When and how you work is largely out of your control in consulting and that’s a downside. In research, you have self-determined work hours. You might think it’s an advantage to push hard during the week and then to have the weekend off, but - at least for me - that’s not true.
It’s maybe a bit exaggerated, but I would say that the private sector is more conducive to happiness, but research is a better way to find meaning (see here) in life.
How to apply
As economists, we’re very well prepared for data science jobs. We know econometrics, statistics, mathematics and we have internalized most MBA knowledge (e.g. accounting, corporate finance, marketing). We know how to manage long projects, work independently and be convincing in communicating our results.
However, we’re not obvious hires for data science positions. Many people conflate economics students with business majors and might not consider us quantitative enough. It’s not clear to employers that we know ML or that we can program.
I would recommend to learn R or Python. Nobody uses Stata or Matlab (or Julia, EViews, …). You should know one of the two languages reasonably well to be able to start coding on unfamiliar subjects quickly.
You’ll be expected to learn other languages or software soon, too. For example, I’ve learned VBA, Alteryx and Tableau since I started and none of that I’d used before. But I think it’s important to know R or Python, so that you’re productive from the start and that you can show that you can actually code.
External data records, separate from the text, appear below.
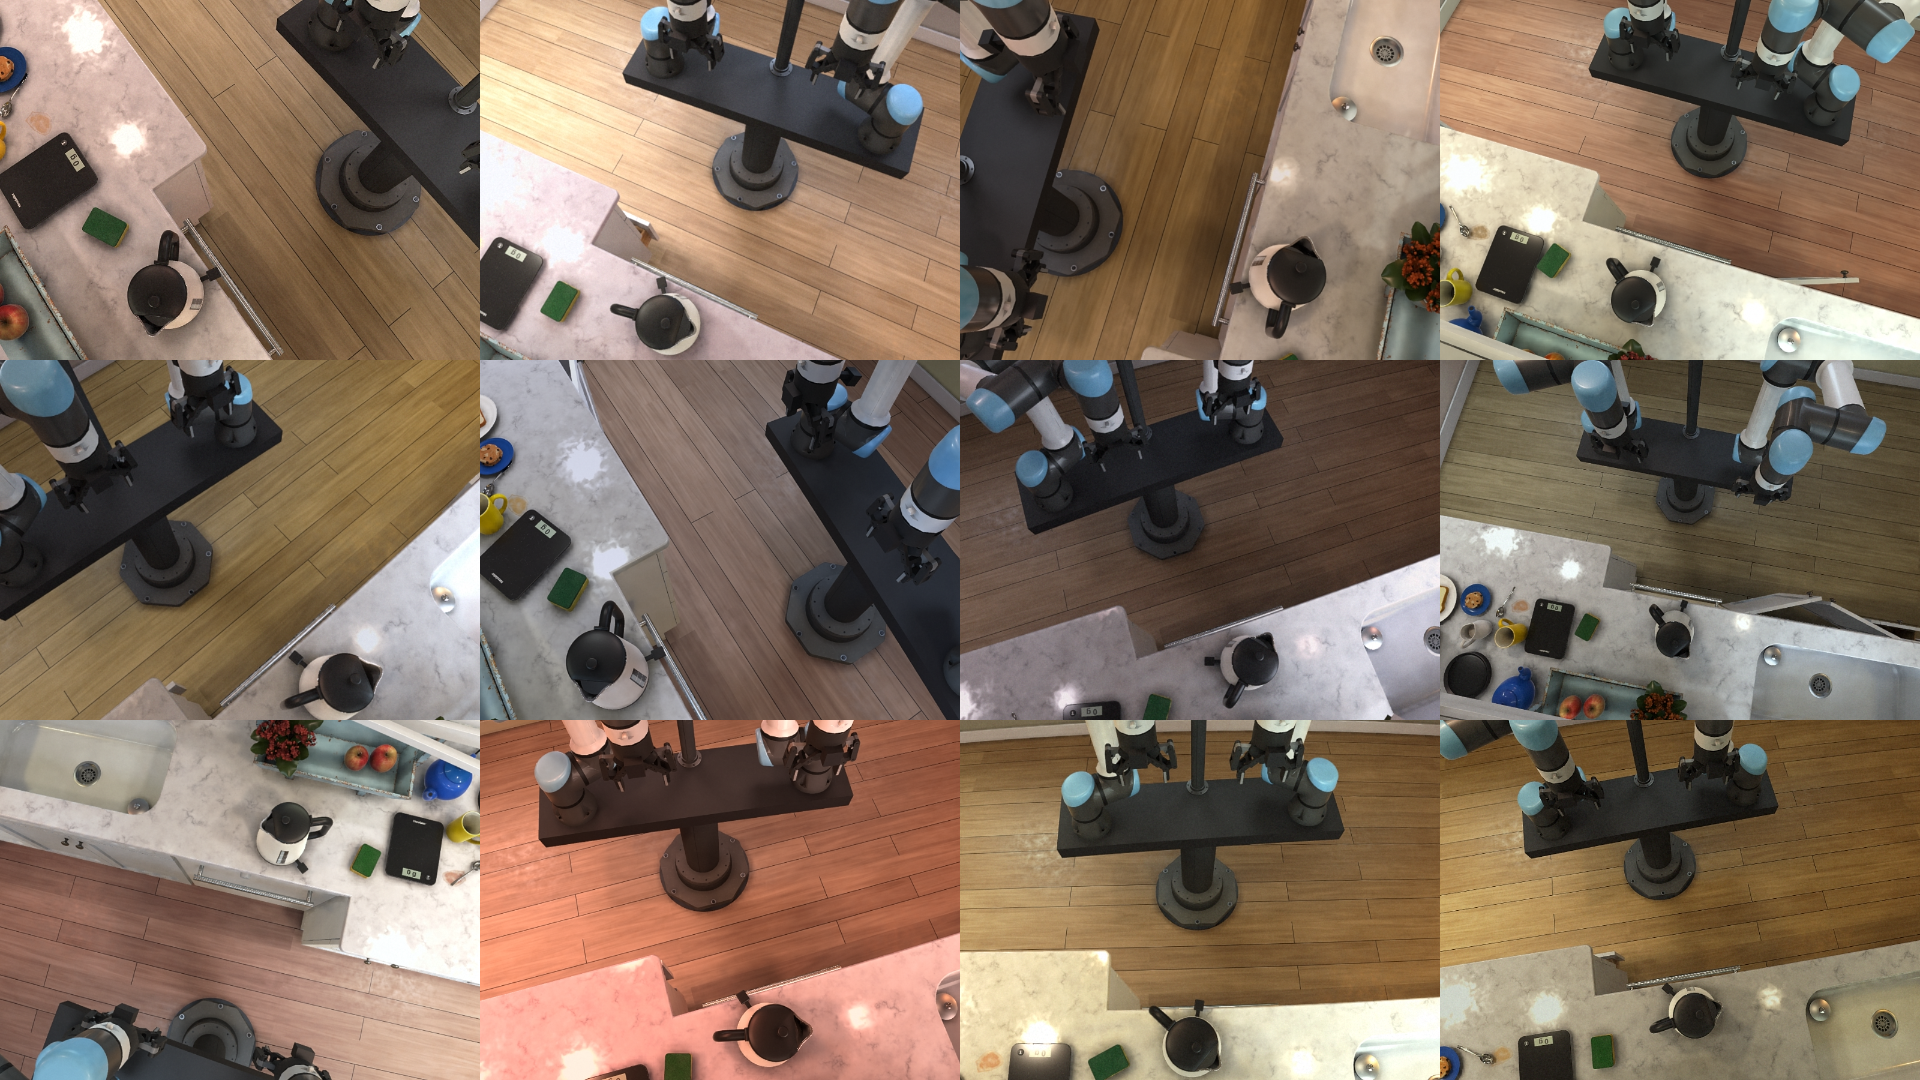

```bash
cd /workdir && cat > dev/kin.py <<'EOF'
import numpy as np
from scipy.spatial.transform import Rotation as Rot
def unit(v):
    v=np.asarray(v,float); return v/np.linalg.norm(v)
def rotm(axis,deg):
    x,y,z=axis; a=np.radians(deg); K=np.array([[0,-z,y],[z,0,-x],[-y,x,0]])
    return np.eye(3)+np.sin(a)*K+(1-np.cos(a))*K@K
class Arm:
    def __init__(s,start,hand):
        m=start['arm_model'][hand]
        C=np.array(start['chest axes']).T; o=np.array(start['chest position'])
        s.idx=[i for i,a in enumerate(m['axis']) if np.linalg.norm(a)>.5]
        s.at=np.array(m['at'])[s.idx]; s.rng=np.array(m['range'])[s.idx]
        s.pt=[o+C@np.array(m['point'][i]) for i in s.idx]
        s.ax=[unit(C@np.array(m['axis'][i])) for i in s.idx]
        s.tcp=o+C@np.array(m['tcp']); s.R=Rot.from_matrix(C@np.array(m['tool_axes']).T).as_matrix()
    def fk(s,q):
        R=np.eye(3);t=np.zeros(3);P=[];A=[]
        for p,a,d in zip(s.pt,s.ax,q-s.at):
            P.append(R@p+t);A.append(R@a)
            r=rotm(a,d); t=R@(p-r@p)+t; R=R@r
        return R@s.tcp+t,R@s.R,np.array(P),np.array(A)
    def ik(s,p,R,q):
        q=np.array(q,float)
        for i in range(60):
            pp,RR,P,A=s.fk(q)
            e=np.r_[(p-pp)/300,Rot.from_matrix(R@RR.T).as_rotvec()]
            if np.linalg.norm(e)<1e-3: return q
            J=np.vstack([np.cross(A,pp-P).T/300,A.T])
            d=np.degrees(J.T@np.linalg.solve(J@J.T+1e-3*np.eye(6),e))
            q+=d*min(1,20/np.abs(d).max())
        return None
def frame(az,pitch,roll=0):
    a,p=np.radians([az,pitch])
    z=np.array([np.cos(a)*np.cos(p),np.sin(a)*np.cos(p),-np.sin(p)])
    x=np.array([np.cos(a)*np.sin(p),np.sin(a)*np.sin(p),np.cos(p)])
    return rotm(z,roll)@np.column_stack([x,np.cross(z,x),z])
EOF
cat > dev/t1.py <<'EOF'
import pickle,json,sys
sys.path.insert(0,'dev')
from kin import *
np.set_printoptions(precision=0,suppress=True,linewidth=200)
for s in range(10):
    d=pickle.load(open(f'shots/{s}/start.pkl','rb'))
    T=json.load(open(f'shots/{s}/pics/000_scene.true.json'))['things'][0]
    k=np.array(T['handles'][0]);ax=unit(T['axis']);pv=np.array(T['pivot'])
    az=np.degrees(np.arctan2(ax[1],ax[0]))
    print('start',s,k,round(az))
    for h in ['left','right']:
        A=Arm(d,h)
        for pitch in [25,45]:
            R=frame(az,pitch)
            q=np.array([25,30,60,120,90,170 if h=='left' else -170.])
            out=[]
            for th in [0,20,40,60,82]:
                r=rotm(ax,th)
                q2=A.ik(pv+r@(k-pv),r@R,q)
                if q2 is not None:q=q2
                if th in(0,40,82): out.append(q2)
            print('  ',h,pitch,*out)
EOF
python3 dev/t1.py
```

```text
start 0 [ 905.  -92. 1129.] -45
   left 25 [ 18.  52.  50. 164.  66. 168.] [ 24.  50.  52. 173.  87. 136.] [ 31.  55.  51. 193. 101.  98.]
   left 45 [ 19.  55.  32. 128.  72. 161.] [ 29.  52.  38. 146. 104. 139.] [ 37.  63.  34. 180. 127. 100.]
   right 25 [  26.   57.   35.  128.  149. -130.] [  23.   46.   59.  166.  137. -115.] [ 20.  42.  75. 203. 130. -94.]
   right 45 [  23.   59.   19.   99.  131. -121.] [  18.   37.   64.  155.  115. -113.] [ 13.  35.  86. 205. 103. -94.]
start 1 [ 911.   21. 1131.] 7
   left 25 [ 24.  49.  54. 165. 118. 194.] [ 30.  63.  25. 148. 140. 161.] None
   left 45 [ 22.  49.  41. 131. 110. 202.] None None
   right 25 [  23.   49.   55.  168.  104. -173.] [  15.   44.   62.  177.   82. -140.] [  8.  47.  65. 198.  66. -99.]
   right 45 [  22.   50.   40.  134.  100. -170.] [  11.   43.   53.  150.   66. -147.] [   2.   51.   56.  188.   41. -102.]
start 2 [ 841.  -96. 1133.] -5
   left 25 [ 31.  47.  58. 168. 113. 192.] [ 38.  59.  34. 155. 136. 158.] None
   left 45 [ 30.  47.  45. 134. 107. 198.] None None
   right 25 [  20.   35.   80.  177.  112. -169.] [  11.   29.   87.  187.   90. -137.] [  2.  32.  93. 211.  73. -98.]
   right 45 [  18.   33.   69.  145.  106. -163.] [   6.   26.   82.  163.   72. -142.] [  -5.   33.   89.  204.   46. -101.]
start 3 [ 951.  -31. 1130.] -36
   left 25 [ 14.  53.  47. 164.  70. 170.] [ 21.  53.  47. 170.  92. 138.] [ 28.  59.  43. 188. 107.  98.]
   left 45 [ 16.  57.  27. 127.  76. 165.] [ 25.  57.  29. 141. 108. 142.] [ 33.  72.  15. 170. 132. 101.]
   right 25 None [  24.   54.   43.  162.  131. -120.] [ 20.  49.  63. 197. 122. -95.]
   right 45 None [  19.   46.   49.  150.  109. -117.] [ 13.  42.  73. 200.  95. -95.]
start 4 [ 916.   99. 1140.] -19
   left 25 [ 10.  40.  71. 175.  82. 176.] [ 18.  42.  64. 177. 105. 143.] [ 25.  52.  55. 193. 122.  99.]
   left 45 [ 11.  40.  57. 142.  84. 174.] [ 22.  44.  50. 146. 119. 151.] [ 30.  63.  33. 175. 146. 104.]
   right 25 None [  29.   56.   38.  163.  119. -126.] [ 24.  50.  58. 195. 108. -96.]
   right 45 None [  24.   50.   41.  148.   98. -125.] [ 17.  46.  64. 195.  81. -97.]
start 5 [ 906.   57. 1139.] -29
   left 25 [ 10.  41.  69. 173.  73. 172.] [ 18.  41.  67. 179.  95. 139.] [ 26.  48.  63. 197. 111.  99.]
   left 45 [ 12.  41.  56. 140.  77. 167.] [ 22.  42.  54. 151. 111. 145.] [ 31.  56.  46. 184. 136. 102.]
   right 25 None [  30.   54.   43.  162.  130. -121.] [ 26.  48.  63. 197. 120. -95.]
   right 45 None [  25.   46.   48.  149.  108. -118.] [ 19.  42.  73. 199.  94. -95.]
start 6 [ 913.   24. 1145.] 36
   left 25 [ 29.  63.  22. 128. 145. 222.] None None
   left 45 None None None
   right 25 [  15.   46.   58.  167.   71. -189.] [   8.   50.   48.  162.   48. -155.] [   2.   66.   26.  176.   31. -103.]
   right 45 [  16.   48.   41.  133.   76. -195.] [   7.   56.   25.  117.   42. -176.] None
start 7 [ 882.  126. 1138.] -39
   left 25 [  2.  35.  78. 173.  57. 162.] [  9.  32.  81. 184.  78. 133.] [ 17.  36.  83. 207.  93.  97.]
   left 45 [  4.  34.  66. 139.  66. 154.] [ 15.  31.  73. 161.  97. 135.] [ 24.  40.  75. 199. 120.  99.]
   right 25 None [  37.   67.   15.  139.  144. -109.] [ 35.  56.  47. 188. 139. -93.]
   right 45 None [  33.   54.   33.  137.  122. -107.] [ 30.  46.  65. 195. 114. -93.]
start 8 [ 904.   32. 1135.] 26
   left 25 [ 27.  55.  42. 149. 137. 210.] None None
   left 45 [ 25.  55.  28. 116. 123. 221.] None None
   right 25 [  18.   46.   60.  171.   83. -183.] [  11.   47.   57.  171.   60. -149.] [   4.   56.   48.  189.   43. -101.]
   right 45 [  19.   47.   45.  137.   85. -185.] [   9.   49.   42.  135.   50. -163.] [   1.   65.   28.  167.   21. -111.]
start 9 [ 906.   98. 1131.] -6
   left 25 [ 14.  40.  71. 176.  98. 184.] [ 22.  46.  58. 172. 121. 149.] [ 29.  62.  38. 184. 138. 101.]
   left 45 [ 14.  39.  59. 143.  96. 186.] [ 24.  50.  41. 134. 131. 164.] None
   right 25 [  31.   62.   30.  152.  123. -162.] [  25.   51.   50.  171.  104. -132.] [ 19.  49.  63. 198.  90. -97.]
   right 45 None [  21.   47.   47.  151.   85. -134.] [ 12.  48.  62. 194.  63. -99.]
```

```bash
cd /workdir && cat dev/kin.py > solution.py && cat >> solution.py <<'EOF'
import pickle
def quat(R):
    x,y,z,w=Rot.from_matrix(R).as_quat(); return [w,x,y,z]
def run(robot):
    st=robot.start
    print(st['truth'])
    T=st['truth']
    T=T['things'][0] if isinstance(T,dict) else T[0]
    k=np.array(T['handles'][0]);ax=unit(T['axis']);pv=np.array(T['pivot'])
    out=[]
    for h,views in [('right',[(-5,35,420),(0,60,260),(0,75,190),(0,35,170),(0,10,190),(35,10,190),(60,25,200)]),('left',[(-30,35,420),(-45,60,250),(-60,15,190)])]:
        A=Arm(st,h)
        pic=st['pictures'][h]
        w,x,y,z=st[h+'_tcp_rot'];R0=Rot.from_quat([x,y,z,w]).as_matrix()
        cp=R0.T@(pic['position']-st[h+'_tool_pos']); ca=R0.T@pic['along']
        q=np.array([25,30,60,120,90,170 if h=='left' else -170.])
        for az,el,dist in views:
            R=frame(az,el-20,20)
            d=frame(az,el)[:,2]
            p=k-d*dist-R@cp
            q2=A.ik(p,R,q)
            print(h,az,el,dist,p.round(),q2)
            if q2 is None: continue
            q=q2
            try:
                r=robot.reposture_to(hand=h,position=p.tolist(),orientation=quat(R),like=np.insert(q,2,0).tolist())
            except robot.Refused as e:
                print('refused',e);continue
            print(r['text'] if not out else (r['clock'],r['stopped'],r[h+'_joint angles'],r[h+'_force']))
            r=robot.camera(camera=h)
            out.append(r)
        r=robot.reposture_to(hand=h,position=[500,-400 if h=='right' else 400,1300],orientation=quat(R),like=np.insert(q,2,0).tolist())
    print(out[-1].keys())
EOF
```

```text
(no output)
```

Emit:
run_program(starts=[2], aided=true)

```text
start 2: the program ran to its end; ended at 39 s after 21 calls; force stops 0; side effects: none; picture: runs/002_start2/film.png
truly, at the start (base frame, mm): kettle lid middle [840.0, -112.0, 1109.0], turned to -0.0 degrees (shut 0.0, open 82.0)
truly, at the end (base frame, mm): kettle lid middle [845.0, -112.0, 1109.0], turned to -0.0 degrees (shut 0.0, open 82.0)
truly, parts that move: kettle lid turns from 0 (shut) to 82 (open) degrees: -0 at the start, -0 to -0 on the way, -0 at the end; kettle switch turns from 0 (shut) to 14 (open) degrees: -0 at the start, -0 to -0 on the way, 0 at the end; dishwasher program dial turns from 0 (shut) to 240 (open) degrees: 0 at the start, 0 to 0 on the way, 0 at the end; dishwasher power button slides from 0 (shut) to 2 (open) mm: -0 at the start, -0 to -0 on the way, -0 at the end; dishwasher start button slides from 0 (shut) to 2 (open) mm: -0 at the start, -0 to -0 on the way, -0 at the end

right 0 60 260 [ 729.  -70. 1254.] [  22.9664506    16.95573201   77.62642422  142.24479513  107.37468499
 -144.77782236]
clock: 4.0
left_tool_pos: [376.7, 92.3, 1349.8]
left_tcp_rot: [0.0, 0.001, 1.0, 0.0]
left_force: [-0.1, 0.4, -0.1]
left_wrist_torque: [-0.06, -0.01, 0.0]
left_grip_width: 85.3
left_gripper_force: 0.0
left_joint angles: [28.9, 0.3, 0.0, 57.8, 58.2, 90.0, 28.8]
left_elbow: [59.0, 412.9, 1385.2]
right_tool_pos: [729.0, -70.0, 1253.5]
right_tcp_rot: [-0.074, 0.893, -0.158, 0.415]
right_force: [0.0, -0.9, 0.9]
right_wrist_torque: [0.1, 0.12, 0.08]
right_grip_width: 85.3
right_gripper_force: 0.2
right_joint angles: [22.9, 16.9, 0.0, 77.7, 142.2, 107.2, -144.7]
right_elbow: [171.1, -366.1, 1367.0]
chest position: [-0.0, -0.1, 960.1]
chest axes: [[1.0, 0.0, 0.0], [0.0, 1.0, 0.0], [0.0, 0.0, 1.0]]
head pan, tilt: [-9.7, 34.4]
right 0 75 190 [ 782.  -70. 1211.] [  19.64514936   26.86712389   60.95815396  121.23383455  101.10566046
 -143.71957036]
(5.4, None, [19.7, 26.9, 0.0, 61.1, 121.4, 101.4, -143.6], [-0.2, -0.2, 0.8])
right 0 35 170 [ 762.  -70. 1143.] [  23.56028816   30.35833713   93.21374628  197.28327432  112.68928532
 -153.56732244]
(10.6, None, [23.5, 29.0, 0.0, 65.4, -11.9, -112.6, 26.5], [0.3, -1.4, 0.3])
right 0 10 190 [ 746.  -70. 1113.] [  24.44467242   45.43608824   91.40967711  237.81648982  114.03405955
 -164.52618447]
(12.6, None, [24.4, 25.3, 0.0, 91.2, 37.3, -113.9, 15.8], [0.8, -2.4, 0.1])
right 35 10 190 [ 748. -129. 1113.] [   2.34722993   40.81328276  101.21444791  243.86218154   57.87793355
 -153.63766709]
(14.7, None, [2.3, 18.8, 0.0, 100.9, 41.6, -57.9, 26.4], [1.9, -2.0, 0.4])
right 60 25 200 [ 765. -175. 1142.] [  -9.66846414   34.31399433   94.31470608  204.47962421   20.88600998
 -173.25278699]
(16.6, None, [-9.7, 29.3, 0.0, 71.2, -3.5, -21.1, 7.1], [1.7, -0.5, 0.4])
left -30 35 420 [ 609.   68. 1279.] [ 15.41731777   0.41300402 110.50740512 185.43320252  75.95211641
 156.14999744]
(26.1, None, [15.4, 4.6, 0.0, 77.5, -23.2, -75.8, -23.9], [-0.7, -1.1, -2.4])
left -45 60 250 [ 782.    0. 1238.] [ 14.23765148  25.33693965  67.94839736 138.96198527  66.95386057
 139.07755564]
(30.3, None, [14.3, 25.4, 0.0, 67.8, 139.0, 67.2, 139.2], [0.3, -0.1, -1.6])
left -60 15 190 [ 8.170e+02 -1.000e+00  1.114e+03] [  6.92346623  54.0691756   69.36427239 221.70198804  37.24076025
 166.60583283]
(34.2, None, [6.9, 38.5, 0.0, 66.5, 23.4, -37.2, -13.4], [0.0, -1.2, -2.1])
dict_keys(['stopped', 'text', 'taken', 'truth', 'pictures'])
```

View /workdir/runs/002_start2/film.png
On the ML side, the first step is to actually learn about it. An economics program doesn’t teach you machine learning, so you need to look elsewhere. I recommend online courses, checking for courses at your own computer science department or trying Kaggle competitions. A great way to learn about it and to show that you know it is to apply ML in your research.
Given that the outputs of our academic work are public and that you might have time to pursue side projects, it’s a good idea to create public artifacts. It makes sense to take this into account early in your PhD when choosing research projects. I wrote papers with text mining and webscraping, partly because I wanted to learn about these topics. Having written a paper like that is great for your application, because it’s a public output that proves that you know the subject. I’ve explained my patent paper in most job interviews and it was very helpful.
Because outputs in the private sector are not public, the next best proxy is your work experience and years in your PhD often don’t count. Public artifacts are marks of your skill that can compensate for lack of work experience.
When deciding where to apply, it’s important to consider the framework in which a firm operates. So if you work for a consultancy, then you’re a consultant first and a data scientist second.
I’ve enjoyed the whole experience and I’m happy with my choice. But there are also things I miss about academia.